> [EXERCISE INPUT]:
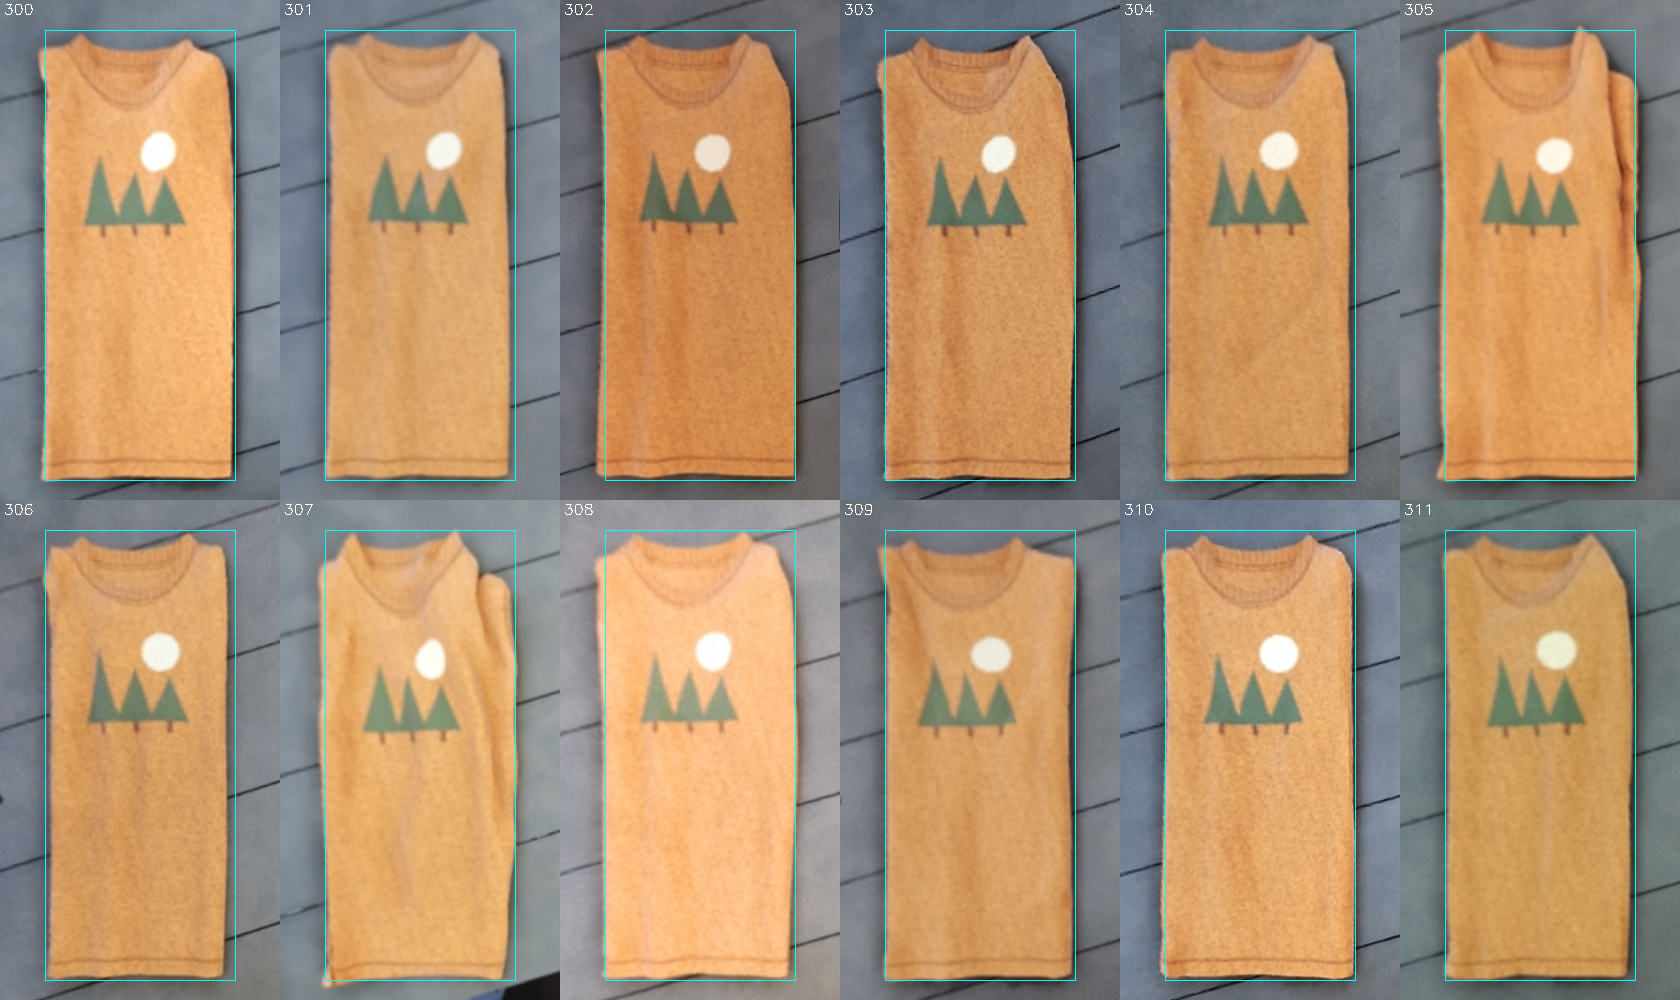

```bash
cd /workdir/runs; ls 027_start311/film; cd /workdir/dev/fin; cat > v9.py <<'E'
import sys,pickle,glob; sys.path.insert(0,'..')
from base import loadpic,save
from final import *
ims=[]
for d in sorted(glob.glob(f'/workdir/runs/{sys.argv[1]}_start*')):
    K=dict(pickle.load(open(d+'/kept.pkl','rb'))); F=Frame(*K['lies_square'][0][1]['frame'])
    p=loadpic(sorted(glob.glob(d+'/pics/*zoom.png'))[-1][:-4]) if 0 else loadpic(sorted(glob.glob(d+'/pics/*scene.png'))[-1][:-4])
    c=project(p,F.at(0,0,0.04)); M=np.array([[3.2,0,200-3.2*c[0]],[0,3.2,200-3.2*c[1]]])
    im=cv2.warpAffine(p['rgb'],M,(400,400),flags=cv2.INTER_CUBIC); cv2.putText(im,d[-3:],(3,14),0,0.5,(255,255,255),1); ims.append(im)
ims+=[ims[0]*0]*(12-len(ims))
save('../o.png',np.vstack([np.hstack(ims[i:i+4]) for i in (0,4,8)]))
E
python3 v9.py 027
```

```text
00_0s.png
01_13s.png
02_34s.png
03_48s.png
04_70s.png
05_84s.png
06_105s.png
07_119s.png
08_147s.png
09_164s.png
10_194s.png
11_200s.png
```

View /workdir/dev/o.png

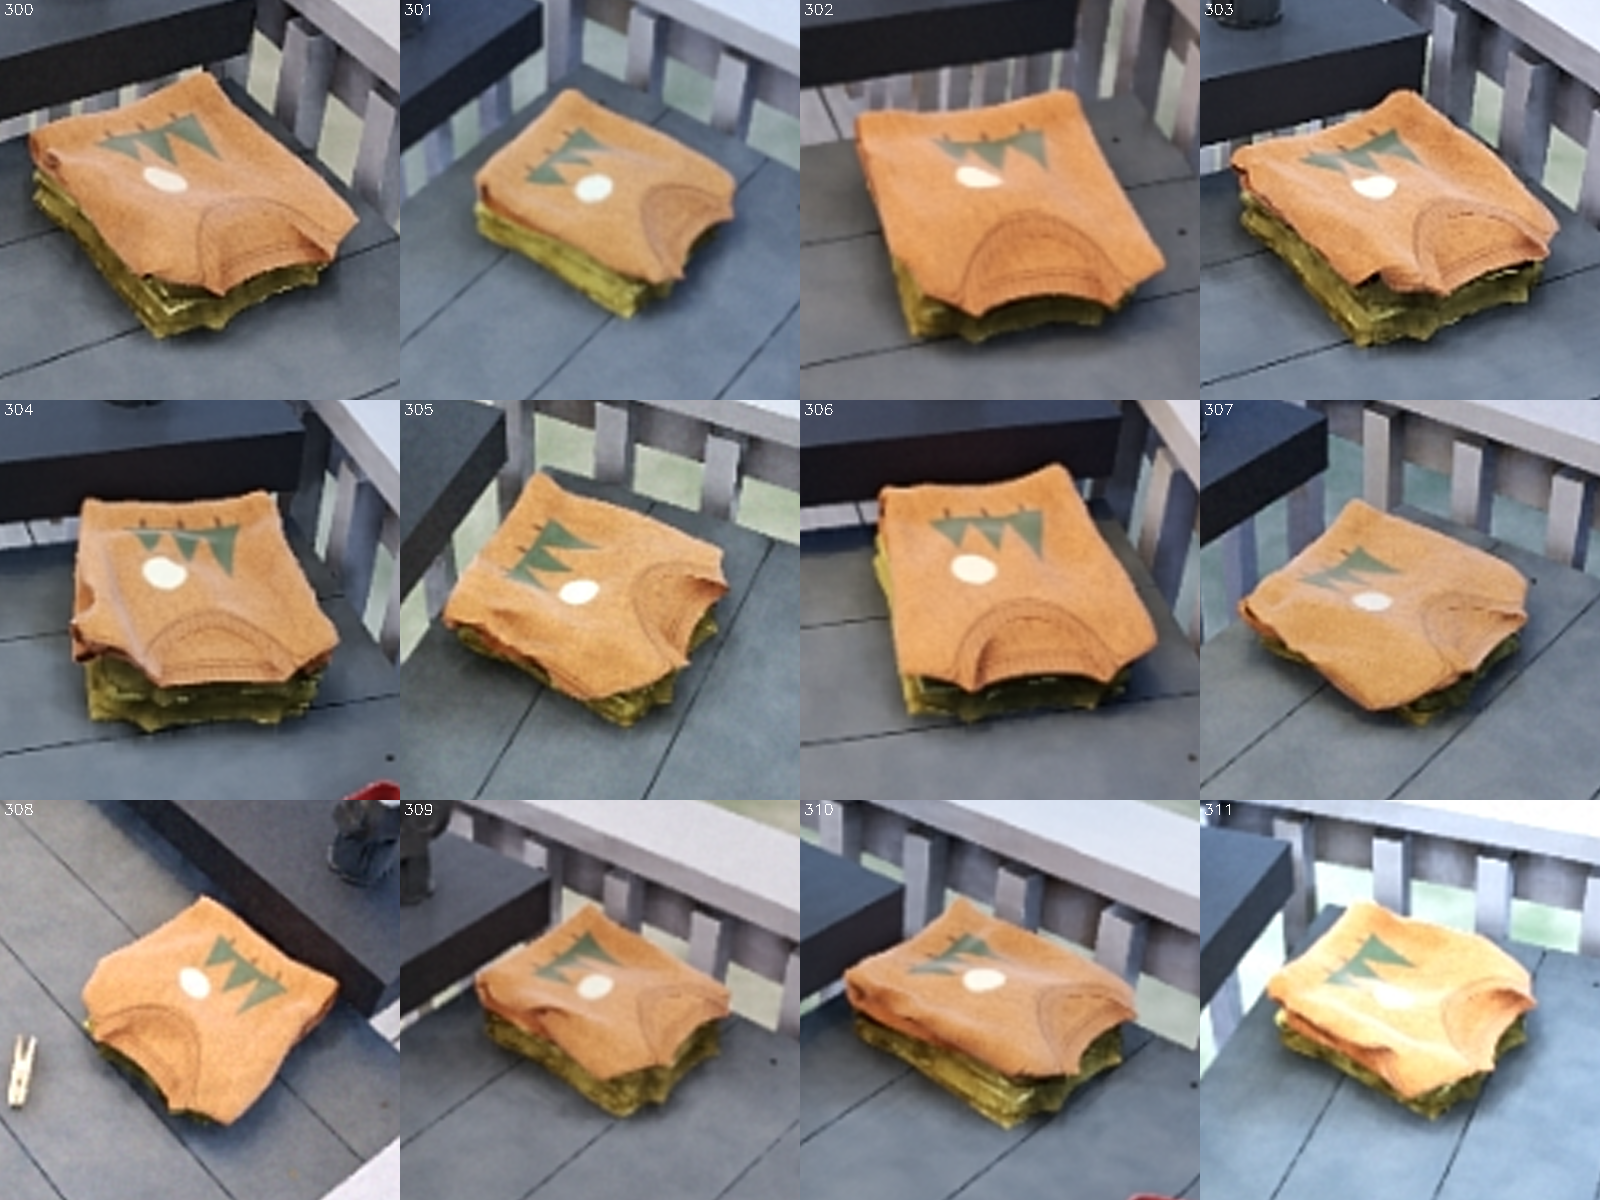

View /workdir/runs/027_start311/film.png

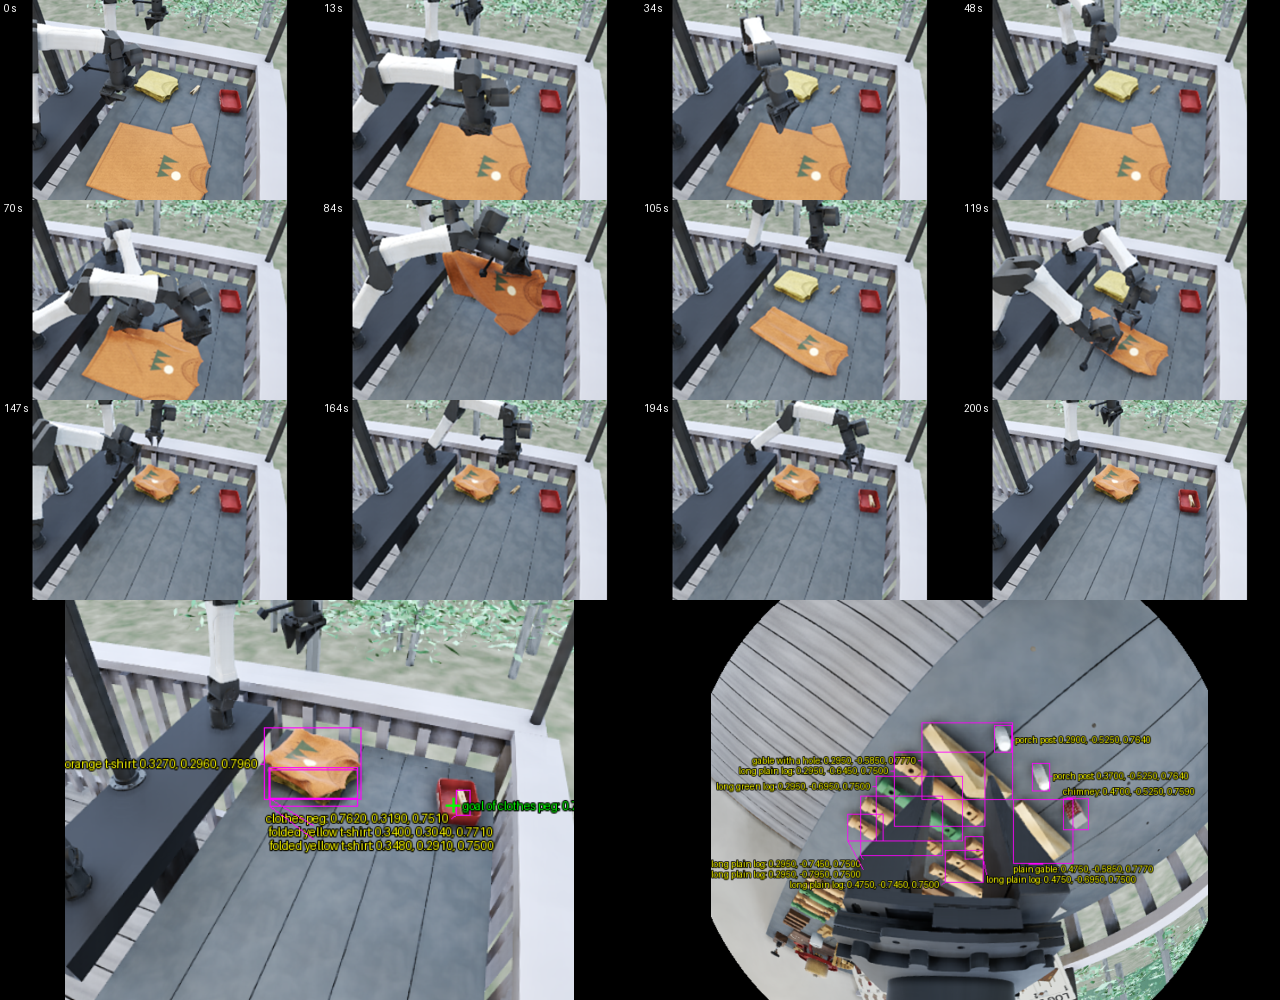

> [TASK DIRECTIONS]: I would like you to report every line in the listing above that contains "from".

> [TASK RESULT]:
from base import loadpic,save
from final import *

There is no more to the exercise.